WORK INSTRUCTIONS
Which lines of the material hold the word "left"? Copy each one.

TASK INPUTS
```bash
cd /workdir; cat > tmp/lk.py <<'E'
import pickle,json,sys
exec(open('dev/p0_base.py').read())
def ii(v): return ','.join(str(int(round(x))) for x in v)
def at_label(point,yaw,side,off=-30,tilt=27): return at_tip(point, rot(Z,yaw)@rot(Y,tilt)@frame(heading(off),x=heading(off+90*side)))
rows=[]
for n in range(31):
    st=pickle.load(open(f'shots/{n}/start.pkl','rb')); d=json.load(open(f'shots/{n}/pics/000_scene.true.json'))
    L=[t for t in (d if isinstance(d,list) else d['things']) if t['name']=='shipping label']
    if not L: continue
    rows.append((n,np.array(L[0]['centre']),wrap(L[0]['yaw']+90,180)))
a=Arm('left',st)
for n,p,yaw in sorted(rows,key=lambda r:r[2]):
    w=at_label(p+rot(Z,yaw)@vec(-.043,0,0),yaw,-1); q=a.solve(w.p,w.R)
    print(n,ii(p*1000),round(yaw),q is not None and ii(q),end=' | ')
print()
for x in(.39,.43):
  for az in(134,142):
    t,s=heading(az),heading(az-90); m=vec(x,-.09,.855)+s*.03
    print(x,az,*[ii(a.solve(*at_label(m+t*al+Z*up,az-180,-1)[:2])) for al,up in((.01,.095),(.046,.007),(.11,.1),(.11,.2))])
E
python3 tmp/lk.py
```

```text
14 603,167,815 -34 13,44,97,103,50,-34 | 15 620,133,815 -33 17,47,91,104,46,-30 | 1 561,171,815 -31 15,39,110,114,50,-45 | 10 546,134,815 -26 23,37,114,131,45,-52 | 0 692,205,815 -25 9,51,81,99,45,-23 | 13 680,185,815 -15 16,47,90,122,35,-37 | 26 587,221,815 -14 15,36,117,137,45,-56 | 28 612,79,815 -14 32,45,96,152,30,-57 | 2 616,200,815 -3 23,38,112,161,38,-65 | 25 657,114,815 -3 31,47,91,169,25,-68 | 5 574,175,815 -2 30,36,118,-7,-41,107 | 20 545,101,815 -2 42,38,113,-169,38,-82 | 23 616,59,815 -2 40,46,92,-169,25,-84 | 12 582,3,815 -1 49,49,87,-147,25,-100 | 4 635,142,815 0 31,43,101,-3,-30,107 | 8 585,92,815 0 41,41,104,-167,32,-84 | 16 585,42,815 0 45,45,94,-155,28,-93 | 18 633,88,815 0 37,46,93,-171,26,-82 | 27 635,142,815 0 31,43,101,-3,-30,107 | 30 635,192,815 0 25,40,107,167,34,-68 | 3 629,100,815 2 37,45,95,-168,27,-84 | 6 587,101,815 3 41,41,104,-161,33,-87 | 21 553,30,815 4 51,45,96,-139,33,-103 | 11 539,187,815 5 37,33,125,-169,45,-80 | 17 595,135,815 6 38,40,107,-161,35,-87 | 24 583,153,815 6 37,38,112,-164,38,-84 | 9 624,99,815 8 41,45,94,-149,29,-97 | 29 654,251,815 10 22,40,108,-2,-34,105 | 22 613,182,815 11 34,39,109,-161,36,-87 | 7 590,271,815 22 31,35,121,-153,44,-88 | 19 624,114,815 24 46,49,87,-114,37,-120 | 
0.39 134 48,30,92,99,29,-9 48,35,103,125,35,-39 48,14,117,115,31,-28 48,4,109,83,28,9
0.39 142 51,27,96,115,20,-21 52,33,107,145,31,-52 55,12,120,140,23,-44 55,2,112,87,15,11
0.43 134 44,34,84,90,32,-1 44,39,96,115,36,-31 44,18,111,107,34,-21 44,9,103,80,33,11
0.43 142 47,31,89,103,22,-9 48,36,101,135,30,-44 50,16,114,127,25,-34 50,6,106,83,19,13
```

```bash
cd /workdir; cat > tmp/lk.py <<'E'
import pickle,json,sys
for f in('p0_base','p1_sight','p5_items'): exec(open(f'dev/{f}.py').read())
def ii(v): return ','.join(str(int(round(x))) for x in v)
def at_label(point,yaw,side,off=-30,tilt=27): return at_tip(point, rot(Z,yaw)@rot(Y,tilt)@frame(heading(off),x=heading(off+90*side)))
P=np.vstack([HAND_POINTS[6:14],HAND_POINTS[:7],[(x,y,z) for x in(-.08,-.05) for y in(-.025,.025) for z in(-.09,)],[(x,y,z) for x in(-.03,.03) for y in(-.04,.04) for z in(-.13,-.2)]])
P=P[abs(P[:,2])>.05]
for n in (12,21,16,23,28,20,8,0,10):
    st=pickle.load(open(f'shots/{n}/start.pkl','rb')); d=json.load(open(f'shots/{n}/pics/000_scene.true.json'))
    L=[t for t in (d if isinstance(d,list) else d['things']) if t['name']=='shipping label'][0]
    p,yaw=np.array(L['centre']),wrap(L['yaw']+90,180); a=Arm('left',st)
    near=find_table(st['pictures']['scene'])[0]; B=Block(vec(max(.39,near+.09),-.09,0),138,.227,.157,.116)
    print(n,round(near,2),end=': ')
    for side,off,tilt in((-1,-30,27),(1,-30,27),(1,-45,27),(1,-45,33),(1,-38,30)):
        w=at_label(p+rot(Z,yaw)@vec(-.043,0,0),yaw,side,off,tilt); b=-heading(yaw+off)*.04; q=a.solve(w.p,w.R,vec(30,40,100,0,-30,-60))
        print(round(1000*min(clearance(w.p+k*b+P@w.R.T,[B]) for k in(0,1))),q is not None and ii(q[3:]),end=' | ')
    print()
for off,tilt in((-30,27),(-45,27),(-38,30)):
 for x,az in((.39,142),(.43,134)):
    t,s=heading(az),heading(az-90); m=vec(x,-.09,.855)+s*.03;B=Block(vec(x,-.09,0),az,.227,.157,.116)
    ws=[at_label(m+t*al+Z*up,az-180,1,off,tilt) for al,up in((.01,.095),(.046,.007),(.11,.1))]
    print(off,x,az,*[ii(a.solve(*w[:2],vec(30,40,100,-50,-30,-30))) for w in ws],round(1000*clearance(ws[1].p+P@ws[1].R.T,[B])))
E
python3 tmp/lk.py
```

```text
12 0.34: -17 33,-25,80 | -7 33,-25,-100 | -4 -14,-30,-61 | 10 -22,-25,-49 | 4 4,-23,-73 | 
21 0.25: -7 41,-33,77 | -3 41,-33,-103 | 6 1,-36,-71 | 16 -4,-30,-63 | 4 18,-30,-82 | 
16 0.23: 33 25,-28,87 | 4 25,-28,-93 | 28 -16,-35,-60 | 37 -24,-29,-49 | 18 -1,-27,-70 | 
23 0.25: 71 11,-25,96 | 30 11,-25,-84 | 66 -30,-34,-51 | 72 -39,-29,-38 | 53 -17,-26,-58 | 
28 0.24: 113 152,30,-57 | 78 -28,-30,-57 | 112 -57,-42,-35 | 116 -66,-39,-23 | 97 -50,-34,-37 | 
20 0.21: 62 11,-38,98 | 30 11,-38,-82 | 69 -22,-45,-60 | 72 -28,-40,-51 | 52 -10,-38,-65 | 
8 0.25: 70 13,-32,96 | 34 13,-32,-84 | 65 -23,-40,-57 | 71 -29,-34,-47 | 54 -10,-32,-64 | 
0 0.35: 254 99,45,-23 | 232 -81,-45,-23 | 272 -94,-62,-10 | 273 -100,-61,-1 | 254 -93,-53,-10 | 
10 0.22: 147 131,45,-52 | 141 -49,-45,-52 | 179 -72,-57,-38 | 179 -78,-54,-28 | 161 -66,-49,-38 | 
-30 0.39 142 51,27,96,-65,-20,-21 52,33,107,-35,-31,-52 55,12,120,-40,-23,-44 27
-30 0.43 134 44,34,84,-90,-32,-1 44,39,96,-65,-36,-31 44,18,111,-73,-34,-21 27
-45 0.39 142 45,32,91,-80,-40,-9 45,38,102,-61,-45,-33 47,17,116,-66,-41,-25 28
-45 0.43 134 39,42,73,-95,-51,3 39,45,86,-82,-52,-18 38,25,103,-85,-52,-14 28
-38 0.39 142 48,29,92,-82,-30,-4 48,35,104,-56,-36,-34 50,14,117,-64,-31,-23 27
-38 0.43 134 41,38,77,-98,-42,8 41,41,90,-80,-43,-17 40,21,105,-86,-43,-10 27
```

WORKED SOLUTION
a=Arm('left',st)
    p,yaw=np.array(L['centre']),wrap(L['yaw']+90,180); a=Arm('left',st)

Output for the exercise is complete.